Managed a shower, with improvised adjustments so I could sit down (though the shower is designed for a standing person) and also cope with a — surprise! — low-flow shower stream. All very edgy.

Then began some attack on the books, which are all mixed up, arranged on shelves in totally new ways in new places. As with pruning my library way down for the move, this requires handling large numbers of heavy books, so that my hands now barely work, cramp up, and hurt like hell. Constantly having to reinvent some new schemes for locating the books so that they’d be most useful and then rework them to fit the spaces I have. Utterly exhausted, barely able to speak. This is going to take many difficult days. Meanwhile, books are piled on the floor, on tables, and so on, while I sort things out. It’s a zoo.

Meanwhile, I’ve accumulated a huge number of fresh posting topics. Life lurches on.

 

Notes: Sacred Harp

July 15, 2026

Notes from my new life at the Avant independent living community. Still coping with piles of stuff moved from my old house and distributed more or less randomly over a completely different arrangement of rooms and built-in furnishings (or, in a startling number of cases, a lack of those built-in furnishings — or defective installations requiring repair and reworking). It’s been a long hard slog, still painfully unfolding.

With some triumphs on Opal Armstrong Zwicky’s part; I was stunned and delighted to discover that changing my address with the DMV, for my senior ID card, allows automatic transfer of my voter registration — this is the way things should work, but oh so rarely do they. But also was reminded of how truly awful Merrill Lynch’s website is.
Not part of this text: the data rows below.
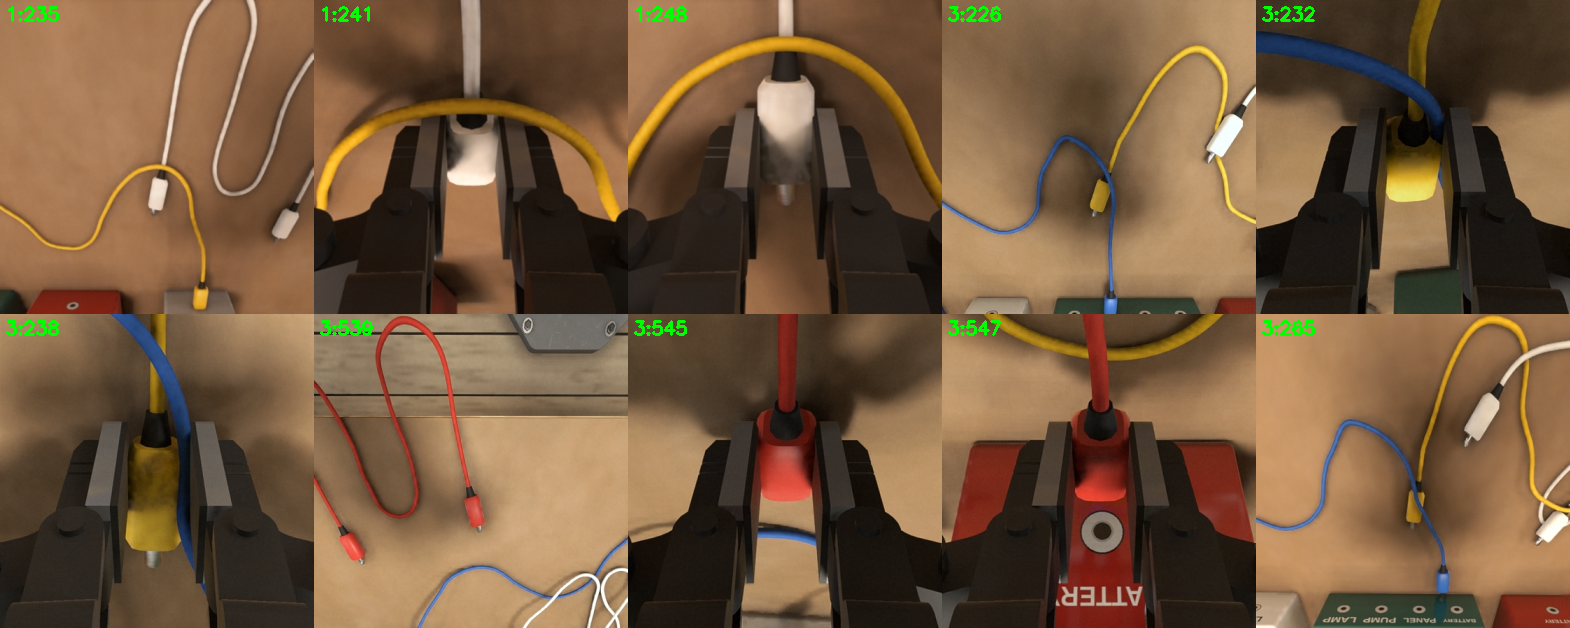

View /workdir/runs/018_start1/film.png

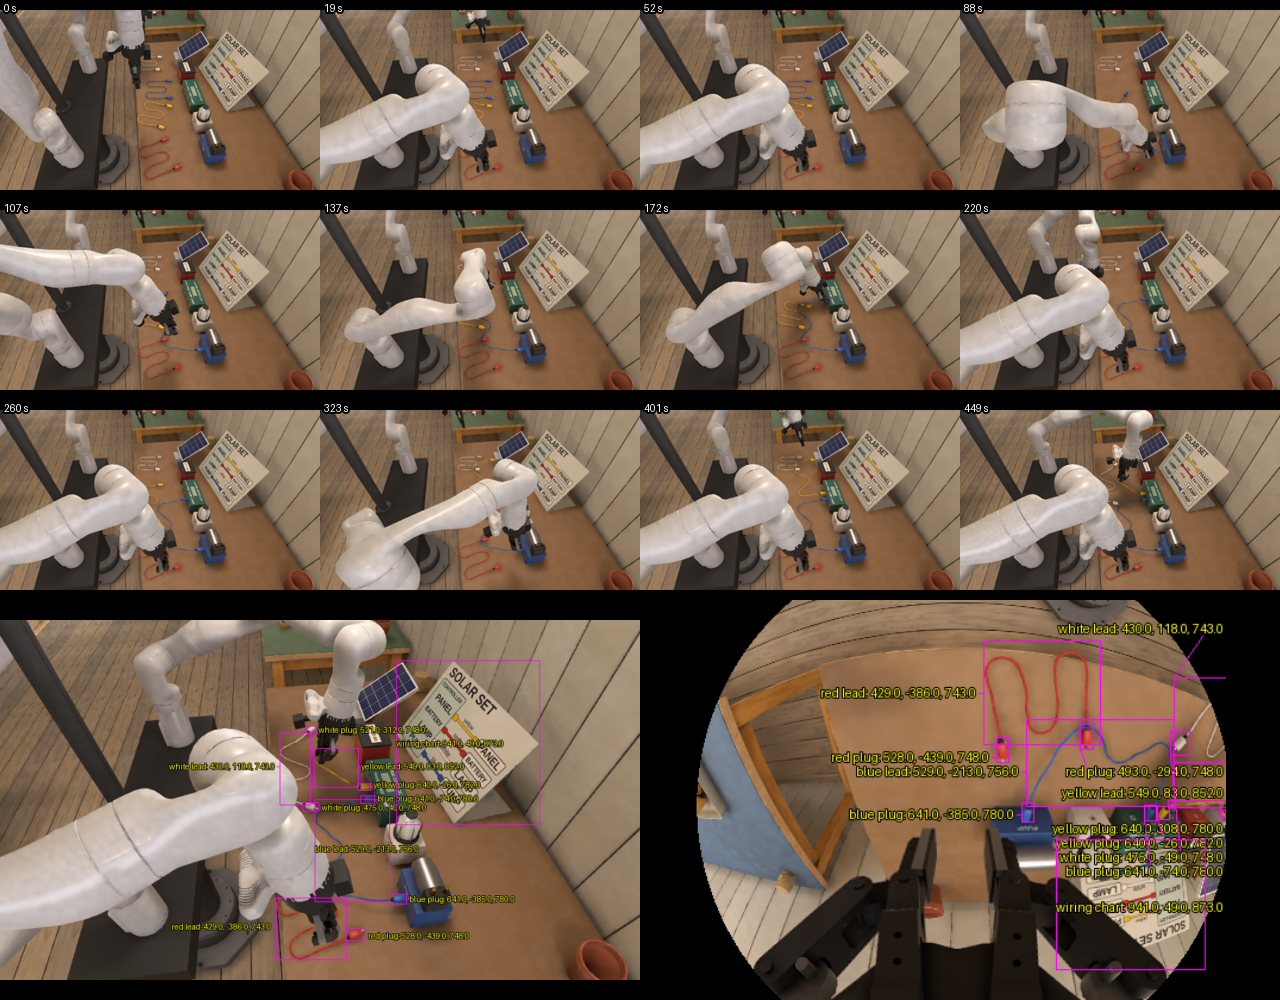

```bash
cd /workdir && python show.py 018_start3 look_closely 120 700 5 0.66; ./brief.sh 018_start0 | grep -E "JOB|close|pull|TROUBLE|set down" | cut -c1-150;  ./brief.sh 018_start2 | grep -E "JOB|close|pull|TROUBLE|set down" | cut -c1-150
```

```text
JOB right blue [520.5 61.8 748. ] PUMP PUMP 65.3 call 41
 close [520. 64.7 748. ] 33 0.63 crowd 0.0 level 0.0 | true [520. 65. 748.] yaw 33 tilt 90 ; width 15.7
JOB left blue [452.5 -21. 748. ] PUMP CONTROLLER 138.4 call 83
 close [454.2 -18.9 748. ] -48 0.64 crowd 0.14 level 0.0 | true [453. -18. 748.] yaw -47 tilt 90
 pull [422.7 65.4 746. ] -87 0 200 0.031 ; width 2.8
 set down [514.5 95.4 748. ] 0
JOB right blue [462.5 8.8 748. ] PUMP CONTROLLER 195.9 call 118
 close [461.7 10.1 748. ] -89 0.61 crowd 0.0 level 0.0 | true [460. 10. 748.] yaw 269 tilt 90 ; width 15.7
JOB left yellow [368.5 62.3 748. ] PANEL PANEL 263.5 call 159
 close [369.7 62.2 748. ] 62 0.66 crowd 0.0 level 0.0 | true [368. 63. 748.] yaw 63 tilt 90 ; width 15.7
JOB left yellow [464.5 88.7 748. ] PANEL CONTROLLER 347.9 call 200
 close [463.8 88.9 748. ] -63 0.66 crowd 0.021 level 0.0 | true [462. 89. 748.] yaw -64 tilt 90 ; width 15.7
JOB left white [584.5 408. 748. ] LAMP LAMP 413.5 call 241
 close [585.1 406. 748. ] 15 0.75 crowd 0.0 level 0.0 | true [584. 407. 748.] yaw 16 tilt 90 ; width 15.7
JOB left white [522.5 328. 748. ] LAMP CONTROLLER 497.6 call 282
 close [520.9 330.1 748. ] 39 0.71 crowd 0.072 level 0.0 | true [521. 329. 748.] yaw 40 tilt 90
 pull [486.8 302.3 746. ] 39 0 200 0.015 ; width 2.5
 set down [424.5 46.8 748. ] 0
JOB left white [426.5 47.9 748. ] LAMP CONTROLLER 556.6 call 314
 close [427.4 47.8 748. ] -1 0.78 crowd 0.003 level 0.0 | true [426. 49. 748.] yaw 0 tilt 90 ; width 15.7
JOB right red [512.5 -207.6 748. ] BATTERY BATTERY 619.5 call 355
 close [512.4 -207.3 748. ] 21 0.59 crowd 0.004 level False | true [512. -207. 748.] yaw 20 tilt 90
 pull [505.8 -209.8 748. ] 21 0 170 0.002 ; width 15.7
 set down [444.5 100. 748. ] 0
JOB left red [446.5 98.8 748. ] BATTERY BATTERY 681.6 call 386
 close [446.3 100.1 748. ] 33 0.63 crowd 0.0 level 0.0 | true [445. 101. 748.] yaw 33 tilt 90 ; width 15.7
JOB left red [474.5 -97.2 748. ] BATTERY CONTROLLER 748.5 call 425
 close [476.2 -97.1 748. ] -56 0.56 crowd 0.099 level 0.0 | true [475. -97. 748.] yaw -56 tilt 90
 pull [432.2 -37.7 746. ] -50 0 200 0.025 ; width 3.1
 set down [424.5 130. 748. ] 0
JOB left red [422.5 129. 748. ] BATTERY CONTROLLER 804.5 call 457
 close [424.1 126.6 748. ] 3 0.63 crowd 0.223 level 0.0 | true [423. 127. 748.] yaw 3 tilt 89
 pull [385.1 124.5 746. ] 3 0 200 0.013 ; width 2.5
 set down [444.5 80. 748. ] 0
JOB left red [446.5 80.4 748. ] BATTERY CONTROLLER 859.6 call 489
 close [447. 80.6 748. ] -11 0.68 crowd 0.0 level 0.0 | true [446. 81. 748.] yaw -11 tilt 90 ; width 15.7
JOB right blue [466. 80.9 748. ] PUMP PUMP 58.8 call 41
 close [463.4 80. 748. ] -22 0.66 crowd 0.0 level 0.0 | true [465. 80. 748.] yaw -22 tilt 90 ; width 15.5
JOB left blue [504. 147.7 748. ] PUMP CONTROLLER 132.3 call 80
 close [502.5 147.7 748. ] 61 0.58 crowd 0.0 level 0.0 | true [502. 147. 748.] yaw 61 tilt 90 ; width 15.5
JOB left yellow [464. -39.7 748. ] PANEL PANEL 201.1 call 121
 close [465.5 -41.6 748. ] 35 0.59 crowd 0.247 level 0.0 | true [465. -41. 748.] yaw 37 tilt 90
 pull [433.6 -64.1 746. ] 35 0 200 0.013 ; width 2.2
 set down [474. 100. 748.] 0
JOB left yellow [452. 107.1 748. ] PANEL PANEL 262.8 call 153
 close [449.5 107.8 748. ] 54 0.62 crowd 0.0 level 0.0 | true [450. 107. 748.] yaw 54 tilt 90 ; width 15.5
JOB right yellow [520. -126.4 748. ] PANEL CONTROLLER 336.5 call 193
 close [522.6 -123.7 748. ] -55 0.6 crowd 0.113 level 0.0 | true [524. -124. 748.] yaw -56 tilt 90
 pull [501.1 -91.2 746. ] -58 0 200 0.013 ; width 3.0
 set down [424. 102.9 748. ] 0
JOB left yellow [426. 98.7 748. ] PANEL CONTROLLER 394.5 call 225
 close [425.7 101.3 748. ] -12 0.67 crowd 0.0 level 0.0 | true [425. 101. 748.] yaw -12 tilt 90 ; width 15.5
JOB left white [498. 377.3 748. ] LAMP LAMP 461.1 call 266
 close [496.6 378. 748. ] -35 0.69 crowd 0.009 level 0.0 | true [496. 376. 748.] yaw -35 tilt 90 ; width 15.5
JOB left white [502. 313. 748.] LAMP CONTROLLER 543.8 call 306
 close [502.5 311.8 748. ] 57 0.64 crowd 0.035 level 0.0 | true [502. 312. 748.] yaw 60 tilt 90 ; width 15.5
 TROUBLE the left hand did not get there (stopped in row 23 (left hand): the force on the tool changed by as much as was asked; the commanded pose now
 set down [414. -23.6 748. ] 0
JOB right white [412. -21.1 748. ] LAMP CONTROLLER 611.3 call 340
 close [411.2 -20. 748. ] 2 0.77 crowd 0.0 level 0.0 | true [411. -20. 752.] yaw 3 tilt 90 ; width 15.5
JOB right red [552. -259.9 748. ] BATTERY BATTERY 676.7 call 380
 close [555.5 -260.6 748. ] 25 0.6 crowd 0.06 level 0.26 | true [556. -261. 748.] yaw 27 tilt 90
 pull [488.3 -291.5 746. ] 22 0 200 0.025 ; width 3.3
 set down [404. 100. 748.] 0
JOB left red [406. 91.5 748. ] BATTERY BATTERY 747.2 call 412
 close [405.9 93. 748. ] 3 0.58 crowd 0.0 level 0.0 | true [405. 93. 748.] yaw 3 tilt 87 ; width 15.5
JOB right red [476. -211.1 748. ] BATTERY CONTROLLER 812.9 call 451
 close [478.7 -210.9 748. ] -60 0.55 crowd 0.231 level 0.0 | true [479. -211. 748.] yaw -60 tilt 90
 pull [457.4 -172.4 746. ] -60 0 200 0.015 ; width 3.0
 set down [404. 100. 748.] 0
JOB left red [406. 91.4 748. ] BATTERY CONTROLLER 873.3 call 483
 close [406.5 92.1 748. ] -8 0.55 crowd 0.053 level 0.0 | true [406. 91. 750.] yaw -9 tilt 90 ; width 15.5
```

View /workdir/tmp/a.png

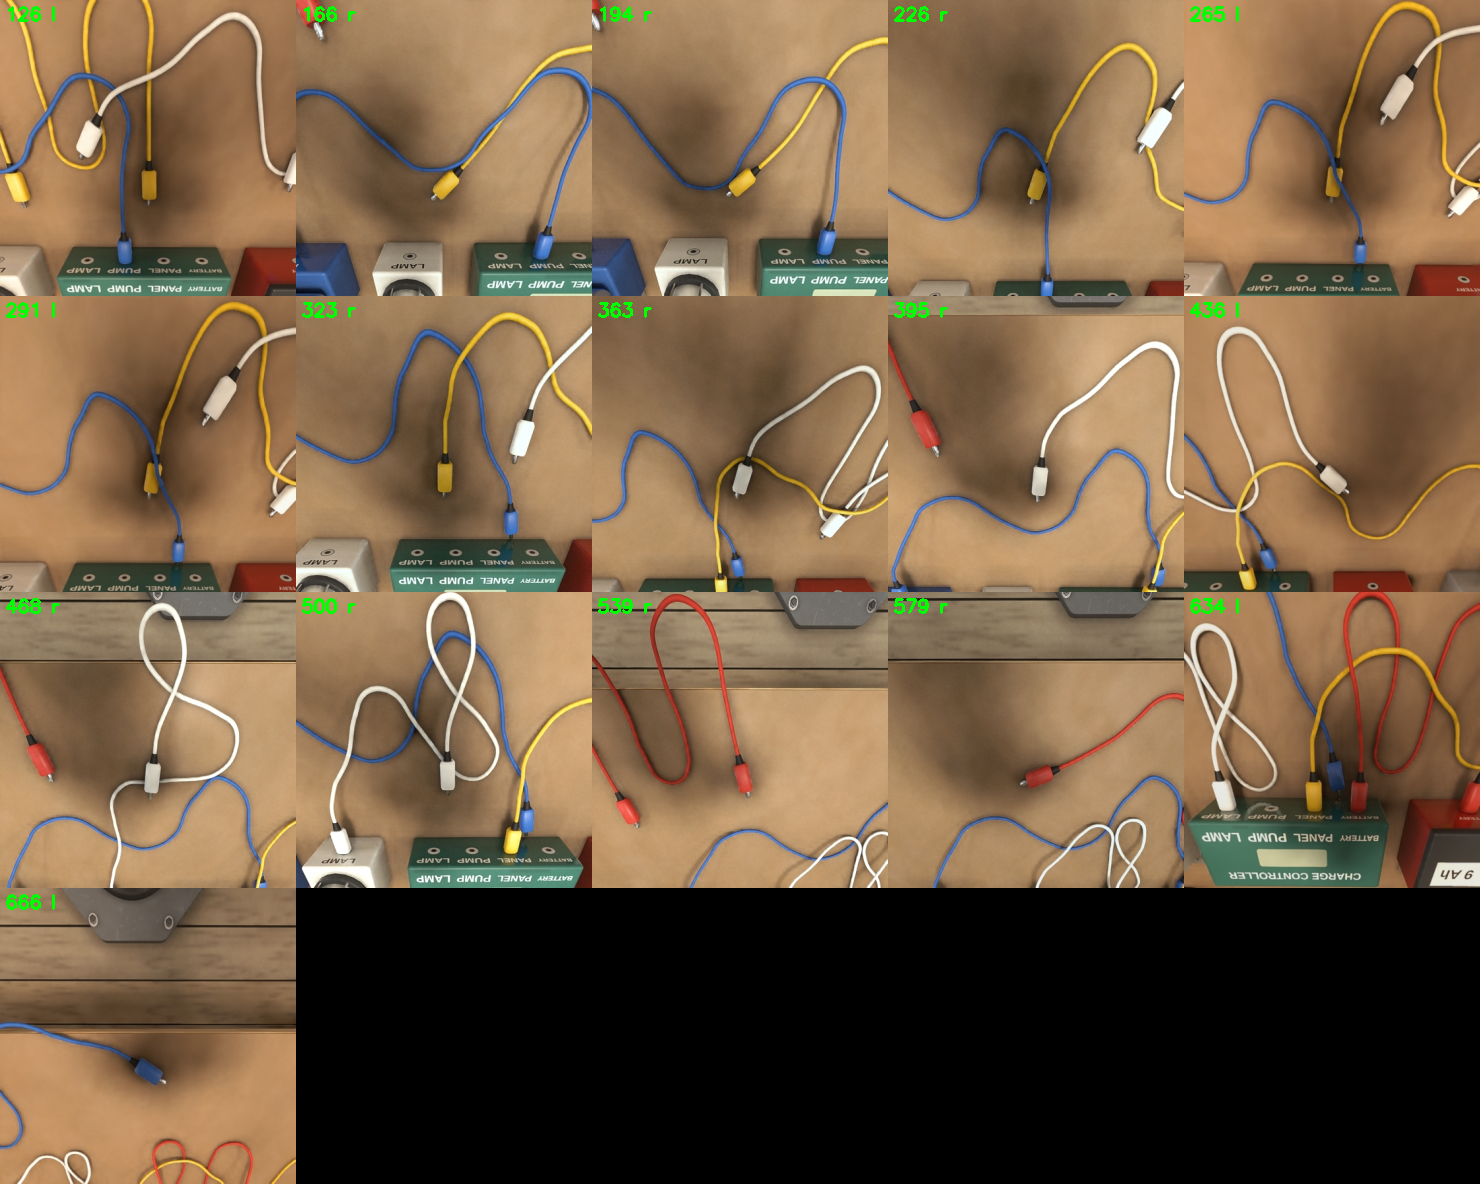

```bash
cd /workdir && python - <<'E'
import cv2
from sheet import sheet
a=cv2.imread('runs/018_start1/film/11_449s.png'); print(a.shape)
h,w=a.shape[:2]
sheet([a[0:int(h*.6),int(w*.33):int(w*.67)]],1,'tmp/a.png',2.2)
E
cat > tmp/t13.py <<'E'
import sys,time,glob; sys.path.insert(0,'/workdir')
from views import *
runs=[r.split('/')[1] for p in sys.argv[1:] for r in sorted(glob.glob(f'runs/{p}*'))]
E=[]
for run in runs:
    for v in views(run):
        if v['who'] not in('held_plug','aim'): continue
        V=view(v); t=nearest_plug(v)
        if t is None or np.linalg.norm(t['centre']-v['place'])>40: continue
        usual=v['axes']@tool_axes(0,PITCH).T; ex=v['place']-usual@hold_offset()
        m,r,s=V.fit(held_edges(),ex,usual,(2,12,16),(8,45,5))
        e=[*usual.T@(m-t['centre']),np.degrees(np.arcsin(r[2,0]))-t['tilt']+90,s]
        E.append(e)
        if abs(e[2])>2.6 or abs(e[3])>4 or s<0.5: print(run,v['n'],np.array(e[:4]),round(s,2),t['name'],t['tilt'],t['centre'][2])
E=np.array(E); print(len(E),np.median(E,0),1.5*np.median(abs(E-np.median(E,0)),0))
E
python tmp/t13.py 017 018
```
Gradually re-instituting daily routines. Applying healing coconut oil to my legs, feet, arms, and hands. And Sacred Harp singing, which I’m supposed to do (using some wonderful YouTube videos of SH conventions in Ireland) every day as lung therapy and also do, via Zoom, with the Palo Alto singers twice a month, for two hours each session.  I have in fact been free of DOE — shortness of breath on exertion — for months now, which is indescribably pleasurable. Meanwhile, the experiences are often so moving they bring me to weeping in delight.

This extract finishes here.